When a node detects that a path is inconsistent through datapath validation, it tasks the control plane to repair the topology and make it consistent. During this time, although the route is available, it is advisable that the data packets are sent at lower rates to reduce contention with the control packets. This slow-down can increase data packet latency or lead to queue overflow.

9. Choose Better Path Cost Over Route Stability

With bursty links, a link metric designed to reflect link quality accurately can change rapidly. Other link metrics may also change rapidly. As a result, the path cost computed using these agile metrics can change rapidly. Selecting the best path then implies frequent parent changes. Route flapping is not detrimental to the performance of many network protocols such as sensor data collection over UDP. Hence, oftentimes, it is better to optimize for path cost than for path stability.

10. Consider State Overhead While Running Storing Mode

A naive implementation of storing mode will have large state overhead, especially in large networks.

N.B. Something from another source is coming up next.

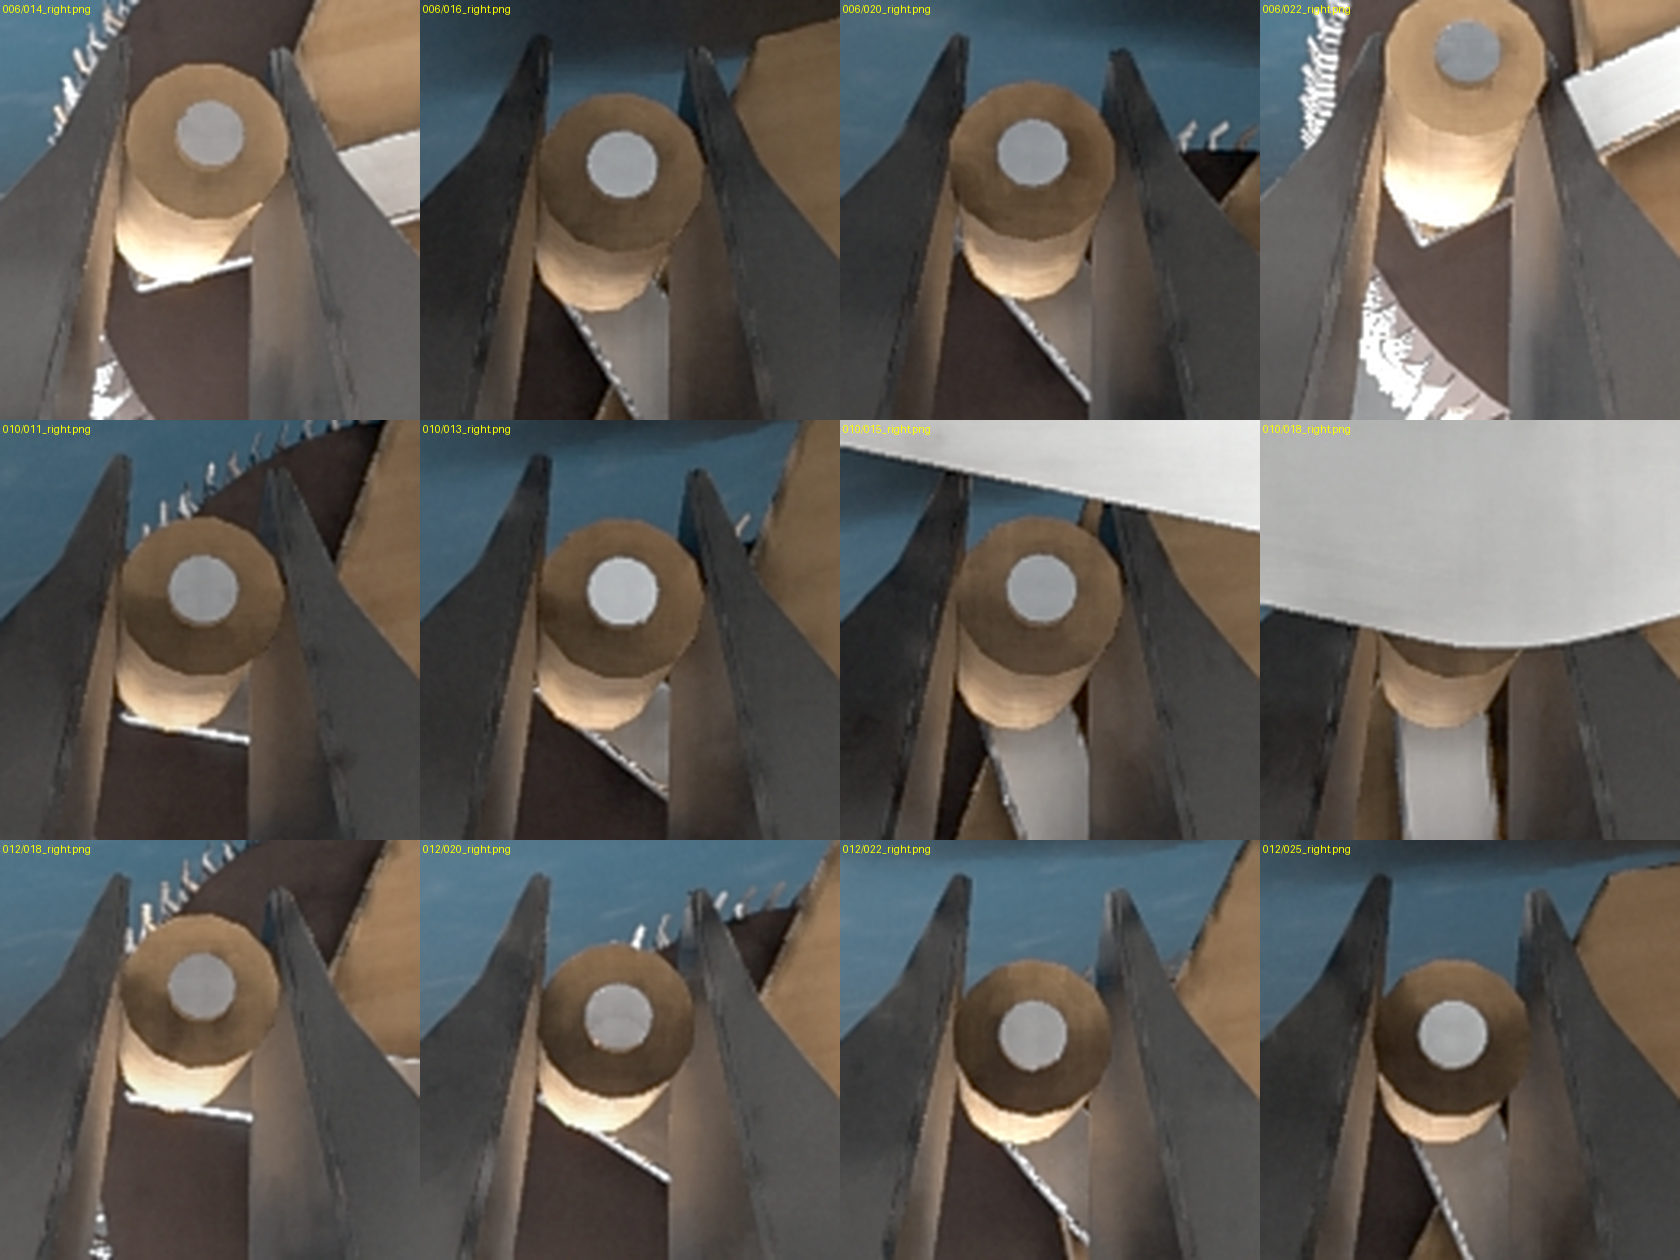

However, it is possible for storing mode to use RAM efficiently by state aggregation, compression, and other techniques. Current open source implementations are known to limit the routing table size to 30 (TinyOS on TelosB which has 10KB of RAM) and 100 (Contiki on MSP430F5438-based platform which has 16K of RAM).

11. Acknowledgements

Thanks to Ulrich Herberg and Mukul Goyal for valuable comments.

12. IANA Considerations

None.

13. Security Considerations

Security considerations to be developed in accordance to the output of the WG.

14. References

14.1. Normative References

[RFC2119] Bradner, S., "Key words for use in RFCs to Indicate Requirement Levels", BCP 14, RFC 2119, March 1997.

14.2. Informative References

[I-D.ietf-roll-rpl] Winter, T, Thubert, P, Brandt, A, Clausen, T, Hui, J, Kelsey, R, Levis, P, Pister, K, Struik, R and J Vasseur, "RPL: IPv6 Routing Protocol for Low power and Lossy Networks", Internet-Draft draft-ietf-roll-rpl-18, February 2011.
[I-D.ietf-roll-routing-metrics] Vasseur, J and D Networks, "Routing Metrics used for Path Calculation in Low Power and Lossy Networks", Internet-Draft draft-ietf-roll-routing-metrics-01, October 2009.
[I-D.ietf-roll-terminology] Vasseur, J, "Terminology in Low power And Lossy Networks", Internet-Draft draft-ietf-roll-terminology-01, May 2009.